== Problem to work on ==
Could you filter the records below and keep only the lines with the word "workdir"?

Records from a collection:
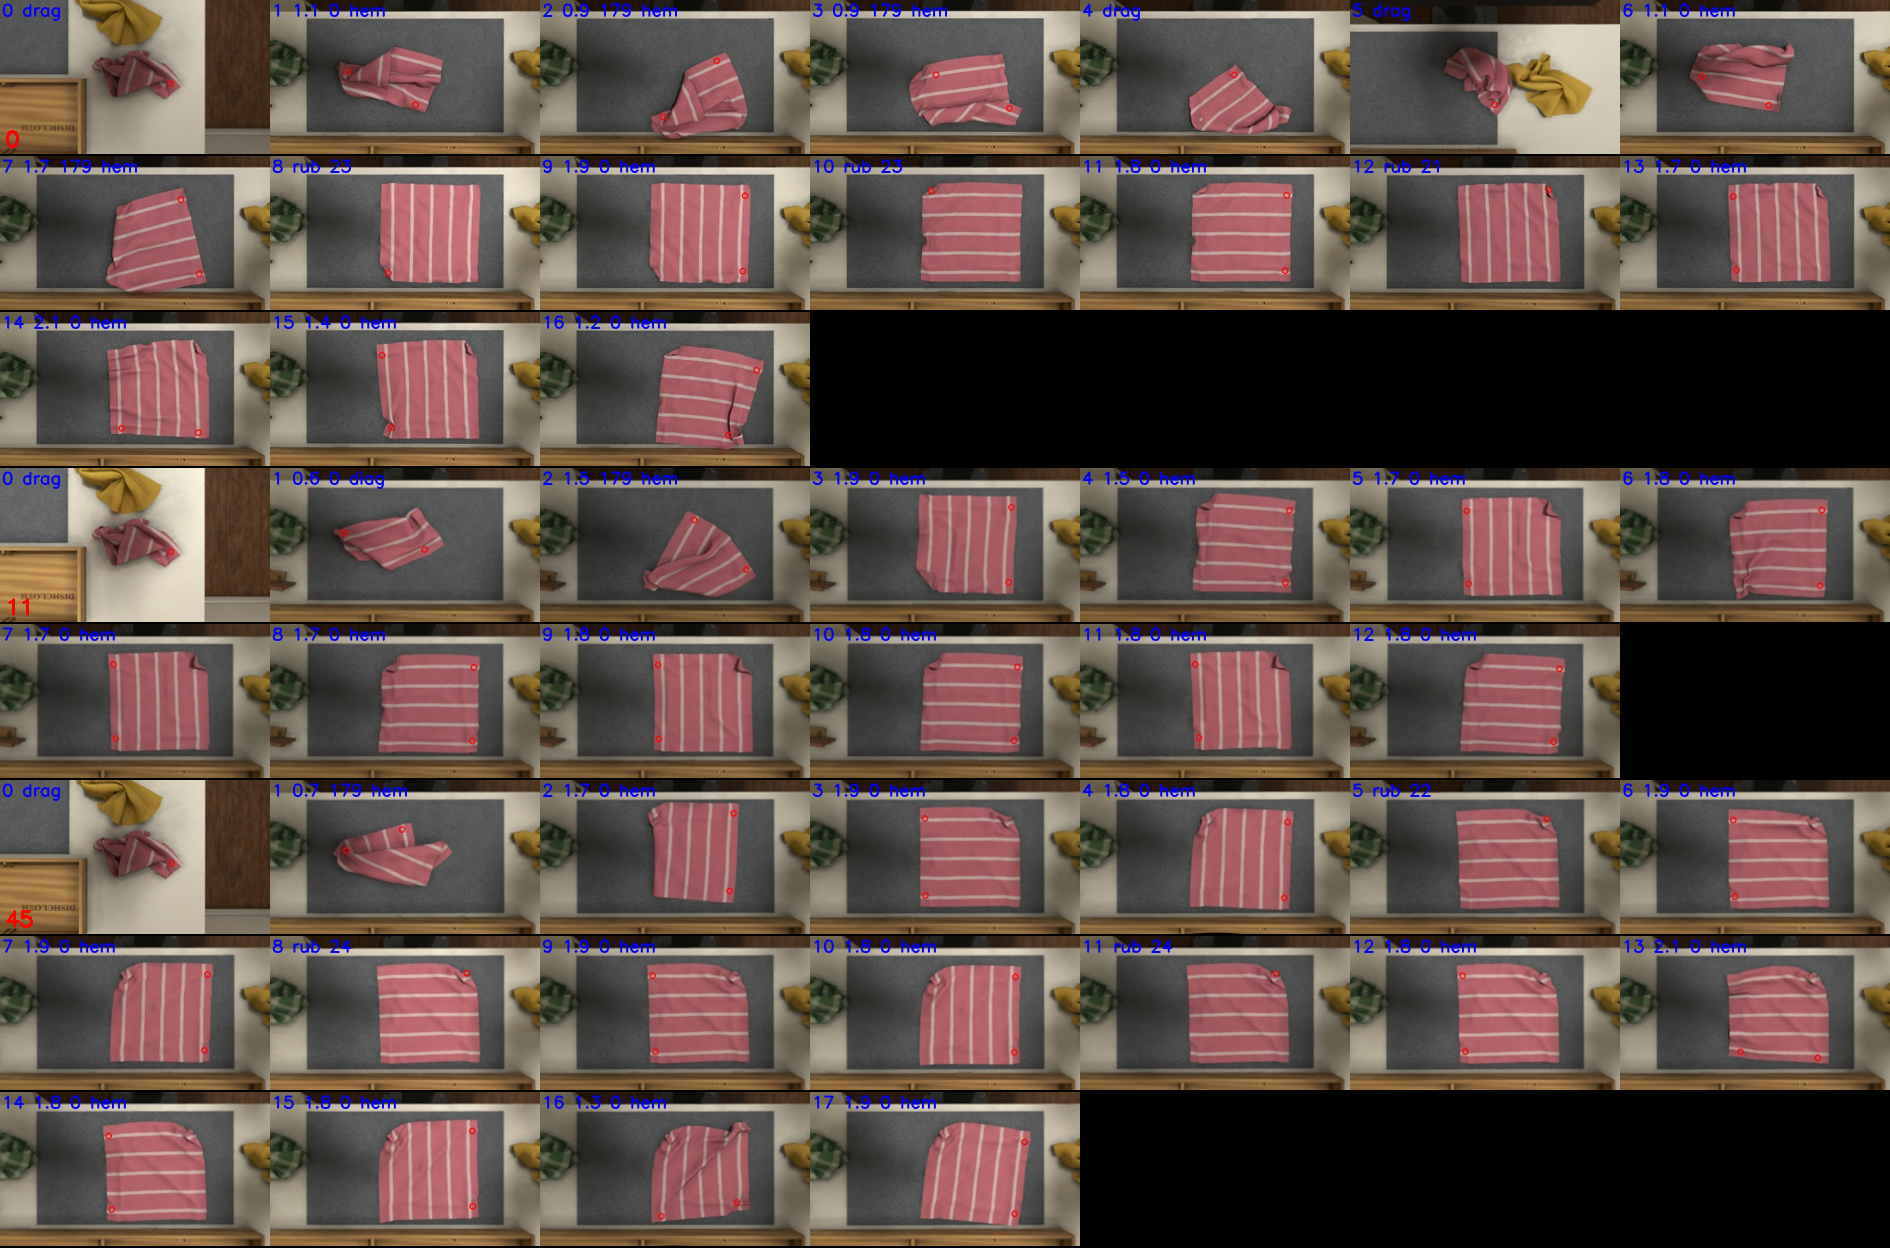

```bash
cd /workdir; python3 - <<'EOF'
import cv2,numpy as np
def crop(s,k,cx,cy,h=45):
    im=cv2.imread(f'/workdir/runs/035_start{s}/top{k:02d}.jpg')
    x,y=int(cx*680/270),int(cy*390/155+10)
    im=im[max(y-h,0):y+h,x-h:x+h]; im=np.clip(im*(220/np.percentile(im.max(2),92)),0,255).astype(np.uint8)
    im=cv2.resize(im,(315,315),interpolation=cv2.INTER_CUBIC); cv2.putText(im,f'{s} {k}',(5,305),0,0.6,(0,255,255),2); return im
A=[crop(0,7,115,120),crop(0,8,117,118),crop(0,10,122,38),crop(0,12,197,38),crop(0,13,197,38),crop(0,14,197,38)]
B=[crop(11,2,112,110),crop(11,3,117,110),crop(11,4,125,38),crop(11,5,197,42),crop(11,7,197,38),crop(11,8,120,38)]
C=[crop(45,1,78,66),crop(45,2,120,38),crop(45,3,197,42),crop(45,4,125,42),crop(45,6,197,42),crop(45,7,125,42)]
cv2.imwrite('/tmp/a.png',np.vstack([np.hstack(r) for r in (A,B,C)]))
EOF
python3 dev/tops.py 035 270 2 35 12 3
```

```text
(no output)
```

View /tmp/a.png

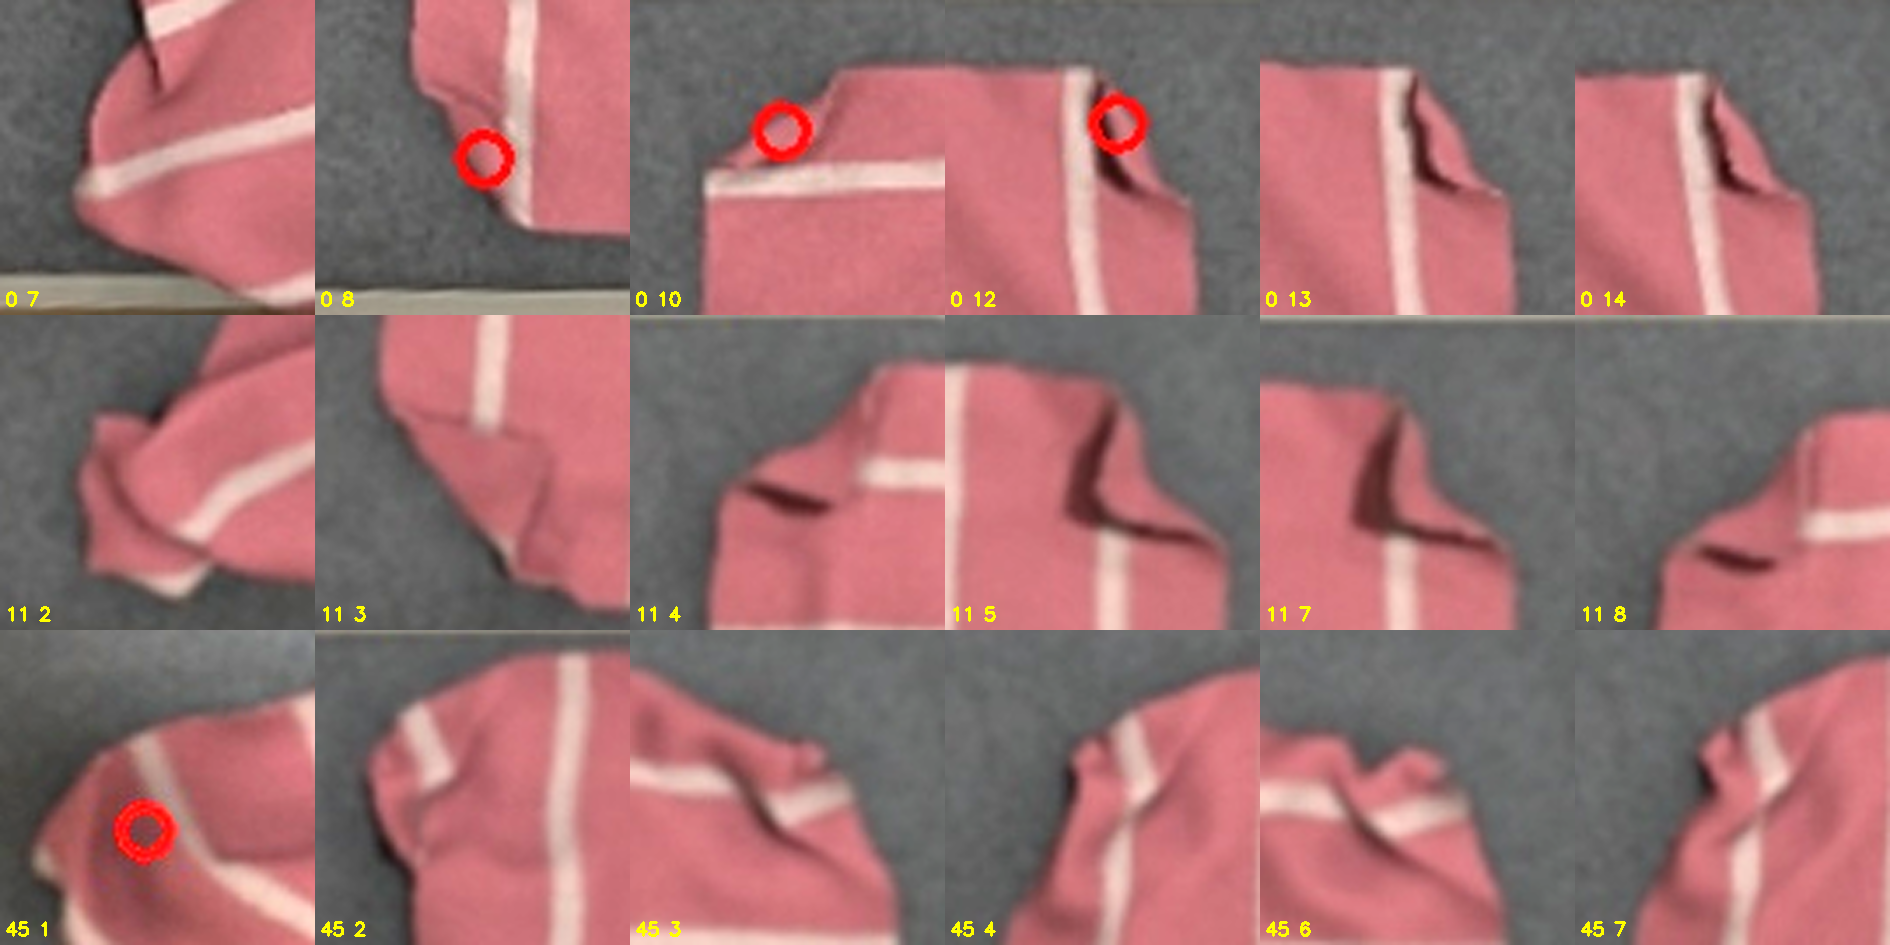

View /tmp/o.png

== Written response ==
cd /workdir; python3 - <<'EOF'
    im=cv2.imread(f'/workdir/runs/035_start{s}/top{k:02d}.jpg')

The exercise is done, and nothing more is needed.